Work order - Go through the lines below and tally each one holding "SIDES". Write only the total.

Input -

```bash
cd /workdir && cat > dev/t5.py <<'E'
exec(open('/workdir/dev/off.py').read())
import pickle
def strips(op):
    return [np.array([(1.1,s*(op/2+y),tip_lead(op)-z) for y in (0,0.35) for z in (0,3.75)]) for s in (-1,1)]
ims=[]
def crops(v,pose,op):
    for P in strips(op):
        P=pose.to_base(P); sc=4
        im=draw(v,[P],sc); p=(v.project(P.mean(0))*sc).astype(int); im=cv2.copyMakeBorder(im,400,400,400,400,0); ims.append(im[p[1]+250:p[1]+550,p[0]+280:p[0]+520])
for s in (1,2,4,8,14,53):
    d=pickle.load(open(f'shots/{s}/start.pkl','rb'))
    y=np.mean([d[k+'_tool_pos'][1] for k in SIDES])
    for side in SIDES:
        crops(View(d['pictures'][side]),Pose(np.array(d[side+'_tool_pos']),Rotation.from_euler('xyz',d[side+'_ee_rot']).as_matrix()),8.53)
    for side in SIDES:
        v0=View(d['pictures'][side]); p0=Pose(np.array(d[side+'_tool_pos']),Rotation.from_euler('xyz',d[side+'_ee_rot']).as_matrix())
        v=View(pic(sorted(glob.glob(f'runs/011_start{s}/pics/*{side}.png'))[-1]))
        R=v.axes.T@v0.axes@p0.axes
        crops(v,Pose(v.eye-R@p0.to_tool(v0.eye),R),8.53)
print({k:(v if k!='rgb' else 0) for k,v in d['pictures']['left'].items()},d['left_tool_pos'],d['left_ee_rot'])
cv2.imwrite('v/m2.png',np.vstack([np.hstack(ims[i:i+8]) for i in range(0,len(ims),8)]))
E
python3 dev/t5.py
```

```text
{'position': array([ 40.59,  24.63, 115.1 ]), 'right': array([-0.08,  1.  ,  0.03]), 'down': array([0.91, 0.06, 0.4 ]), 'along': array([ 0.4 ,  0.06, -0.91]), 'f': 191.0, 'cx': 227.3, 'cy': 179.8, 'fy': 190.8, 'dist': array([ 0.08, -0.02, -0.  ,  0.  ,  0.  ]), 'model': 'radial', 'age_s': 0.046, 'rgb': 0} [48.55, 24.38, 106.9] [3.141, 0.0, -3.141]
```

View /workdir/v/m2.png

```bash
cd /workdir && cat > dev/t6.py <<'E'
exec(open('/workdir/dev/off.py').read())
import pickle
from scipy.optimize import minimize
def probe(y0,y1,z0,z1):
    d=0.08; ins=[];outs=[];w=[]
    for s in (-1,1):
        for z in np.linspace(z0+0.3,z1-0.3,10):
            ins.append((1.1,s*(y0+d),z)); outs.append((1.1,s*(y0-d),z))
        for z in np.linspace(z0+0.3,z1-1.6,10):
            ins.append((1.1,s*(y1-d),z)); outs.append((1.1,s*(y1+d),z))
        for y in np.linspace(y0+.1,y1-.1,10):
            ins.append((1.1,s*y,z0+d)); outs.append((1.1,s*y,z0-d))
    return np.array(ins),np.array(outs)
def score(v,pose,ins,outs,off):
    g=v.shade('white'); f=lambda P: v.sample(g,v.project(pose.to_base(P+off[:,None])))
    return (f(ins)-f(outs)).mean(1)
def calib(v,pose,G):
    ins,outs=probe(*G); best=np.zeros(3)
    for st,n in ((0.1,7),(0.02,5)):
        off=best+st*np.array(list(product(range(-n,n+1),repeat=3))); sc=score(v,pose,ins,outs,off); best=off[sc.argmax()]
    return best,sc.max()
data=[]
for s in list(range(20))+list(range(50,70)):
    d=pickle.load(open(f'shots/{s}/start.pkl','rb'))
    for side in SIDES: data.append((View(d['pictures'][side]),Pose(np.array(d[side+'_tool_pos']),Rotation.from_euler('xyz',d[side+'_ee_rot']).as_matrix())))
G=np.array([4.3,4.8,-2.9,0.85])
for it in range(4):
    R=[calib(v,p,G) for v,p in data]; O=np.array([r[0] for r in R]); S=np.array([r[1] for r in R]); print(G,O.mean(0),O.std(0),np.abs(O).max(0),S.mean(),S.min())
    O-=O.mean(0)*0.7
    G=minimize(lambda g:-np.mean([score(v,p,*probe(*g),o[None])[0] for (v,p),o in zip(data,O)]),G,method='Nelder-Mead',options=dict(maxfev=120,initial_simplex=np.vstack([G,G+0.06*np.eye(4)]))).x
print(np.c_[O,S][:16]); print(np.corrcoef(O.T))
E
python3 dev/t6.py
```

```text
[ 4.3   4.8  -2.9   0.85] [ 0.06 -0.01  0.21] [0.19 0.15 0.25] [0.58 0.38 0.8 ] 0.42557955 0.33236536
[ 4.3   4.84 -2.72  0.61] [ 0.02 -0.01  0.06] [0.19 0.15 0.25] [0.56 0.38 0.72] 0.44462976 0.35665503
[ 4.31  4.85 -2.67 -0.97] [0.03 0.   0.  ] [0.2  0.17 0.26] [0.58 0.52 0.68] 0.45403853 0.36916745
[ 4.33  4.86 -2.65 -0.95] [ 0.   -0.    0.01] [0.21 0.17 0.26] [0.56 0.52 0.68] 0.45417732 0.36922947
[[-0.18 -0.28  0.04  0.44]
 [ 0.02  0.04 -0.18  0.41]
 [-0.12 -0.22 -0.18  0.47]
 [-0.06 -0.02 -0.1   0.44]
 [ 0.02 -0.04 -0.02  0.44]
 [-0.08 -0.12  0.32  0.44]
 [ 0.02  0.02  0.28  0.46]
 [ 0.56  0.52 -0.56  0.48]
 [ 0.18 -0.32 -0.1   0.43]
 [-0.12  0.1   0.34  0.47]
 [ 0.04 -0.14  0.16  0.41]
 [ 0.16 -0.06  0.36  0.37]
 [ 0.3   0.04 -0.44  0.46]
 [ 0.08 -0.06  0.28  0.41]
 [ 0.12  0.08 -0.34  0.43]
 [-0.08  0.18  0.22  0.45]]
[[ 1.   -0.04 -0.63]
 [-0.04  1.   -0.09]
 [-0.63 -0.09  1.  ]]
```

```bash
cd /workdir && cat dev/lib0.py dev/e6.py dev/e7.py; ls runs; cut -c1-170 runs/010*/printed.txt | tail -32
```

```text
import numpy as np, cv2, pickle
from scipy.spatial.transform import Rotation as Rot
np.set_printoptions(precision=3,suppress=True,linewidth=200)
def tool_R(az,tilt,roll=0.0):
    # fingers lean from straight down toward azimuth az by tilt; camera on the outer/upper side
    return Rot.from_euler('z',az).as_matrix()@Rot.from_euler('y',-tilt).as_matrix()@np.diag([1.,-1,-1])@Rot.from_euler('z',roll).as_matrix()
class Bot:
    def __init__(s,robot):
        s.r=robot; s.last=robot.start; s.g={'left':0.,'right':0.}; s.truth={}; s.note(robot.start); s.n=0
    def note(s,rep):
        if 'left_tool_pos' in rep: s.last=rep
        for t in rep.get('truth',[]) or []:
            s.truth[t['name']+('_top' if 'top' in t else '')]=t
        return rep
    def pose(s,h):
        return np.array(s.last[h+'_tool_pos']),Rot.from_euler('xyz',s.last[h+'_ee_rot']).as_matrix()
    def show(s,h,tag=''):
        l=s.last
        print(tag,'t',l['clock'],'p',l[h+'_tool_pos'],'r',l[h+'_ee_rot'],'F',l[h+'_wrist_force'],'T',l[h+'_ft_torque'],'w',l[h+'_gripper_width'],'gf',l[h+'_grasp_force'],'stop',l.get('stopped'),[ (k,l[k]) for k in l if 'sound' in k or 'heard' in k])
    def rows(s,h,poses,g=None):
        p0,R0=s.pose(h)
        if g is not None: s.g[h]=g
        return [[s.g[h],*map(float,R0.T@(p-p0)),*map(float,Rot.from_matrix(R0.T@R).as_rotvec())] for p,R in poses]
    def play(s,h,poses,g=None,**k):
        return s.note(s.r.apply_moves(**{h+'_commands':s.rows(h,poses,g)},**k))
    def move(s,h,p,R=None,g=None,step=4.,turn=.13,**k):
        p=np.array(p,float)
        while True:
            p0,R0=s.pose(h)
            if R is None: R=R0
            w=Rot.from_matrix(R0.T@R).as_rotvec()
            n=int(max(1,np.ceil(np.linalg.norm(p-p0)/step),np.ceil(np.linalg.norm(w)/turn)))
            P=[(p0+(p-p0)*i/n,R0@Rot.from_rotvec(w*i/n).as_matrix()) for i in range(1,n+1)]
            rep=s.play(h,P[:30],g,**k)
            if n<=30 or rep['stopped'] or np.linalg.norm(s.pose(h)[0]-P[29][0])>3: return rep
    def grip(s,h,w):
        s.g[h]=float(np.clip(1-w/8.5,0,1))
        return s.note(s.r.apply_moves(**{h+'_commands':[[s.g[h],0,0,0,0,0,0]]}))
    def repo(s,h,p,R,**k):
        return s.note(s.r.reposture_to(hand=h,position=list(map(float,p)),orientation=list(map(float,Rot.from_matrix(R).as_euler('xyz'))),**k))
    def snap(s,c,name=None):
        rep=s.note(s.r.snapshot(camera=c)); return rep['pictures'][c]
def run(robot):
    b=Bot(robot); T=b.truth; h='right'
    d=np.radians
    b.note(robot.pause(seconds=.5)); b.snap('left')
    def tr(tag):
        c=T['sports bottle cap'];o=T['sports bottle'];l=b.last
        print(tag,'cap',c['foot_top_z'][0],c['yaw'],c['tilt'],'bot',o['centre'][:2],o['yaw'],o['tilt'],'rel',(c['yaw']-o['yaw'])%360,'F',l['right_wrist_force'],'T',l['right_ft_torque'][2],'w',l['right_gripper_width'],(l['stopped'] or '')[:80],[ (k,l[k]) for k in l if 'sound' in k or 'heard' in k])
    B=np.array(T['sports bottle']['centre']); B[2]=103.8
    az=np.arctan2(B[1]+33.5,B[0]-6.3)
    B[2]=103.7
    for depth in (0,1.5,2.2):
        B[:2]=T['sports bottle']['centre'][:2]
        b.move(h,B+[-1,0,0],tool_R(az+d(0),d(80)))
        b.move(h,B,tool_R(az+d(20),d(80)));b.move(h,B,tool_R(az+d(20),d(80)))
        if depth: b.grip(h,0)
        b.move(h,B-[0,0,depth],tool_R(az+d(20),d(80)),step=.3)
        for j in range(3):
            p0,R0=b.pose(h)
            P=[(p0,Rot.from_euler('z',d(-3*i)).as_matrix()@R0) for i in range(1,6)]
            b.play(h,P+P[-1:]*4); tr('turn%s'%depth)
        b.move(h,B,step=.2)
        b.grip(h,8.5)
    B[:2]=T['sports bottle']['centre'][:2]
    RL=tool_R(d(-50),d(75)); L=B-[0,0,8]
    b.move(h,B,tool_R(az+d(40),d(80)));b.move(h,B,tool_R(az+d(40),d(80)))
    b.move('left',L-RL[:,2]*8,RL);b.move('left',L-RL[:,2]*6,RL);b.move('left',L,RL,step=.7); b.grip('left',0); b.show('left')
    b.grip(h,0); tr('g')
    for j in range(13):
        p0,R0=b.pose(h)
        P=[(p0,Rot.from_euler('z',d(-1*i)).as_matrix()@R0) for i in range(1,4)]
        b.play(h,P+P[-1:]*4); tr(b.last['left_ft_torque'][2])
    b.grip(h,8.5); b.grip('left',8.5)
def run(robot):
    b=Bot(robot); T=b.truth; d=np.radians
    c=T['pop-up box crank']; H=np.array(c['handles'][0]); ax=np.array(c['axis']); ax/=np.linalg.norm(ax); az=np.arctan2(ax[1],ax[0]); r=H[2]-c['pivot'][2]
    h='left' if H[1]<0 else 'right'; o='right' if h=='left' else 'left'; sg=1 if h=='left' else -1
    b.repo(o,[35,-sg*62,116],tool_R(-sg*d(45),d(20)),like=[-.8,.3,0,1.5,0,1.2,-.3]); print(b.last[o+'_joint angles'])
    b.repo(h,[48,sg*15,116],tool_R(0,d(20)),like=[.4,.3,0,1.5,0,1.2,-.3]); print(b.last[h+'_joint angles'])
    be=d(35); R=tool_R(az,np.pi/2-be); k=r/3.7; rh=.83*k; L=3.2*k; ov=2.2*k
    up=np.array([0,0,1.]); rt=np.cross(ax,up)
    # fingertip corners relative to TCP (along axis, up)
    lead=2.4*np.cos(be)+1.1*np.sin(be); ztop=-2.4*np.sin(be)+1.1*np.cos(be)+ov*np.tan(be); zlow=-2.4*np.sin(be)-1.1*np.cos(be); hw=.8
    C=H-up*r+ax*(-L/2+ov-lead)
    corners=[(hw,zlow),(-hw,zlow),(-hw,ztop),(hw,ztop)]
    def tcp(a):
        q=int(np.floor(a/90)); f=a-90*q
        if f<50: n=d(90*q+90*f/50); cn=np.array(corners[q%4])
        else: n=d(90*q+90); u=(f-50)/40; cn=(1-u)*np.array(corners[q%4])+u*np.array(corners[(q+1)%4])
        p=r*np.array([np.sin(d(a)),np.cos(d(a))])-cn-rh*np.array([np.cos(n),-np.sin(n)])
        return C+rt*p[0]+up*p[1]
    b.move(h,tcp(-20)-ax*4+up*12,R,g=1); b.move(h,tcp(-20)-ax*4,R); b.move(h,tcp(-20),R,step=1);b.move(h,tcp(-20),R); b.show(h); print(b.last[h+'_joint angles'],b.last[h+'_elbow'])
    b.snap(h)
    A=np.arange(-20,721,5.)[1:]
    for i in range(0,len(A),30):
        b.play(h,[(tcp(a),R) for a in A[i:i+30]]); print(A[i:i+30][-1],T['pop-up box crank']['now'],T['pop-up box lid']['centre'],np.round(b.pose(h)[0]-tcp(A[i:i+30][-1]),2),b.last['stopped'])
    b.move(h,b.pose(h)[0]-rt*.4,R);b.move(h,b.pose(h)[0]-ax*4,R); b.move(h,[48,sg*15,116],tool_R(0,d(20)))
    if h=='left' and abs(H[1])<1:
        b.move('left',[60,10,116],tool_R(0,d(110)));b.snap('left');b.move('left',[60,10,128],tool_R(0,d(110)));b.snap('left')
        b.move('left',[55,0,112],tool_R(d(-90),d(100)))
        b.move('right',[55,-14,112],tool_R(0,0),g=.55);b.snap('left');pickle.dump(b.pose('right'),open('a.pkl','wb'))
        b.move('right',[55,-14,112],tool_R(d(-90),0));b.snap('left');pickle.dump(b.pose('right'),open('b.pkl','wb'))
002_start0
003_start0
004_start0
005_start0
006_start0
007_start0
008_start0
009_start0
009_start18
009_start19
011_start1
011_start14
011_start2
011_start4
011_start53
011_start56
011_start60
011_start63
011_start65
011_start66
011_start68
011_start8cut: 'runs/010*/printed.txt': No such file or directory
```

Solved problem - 4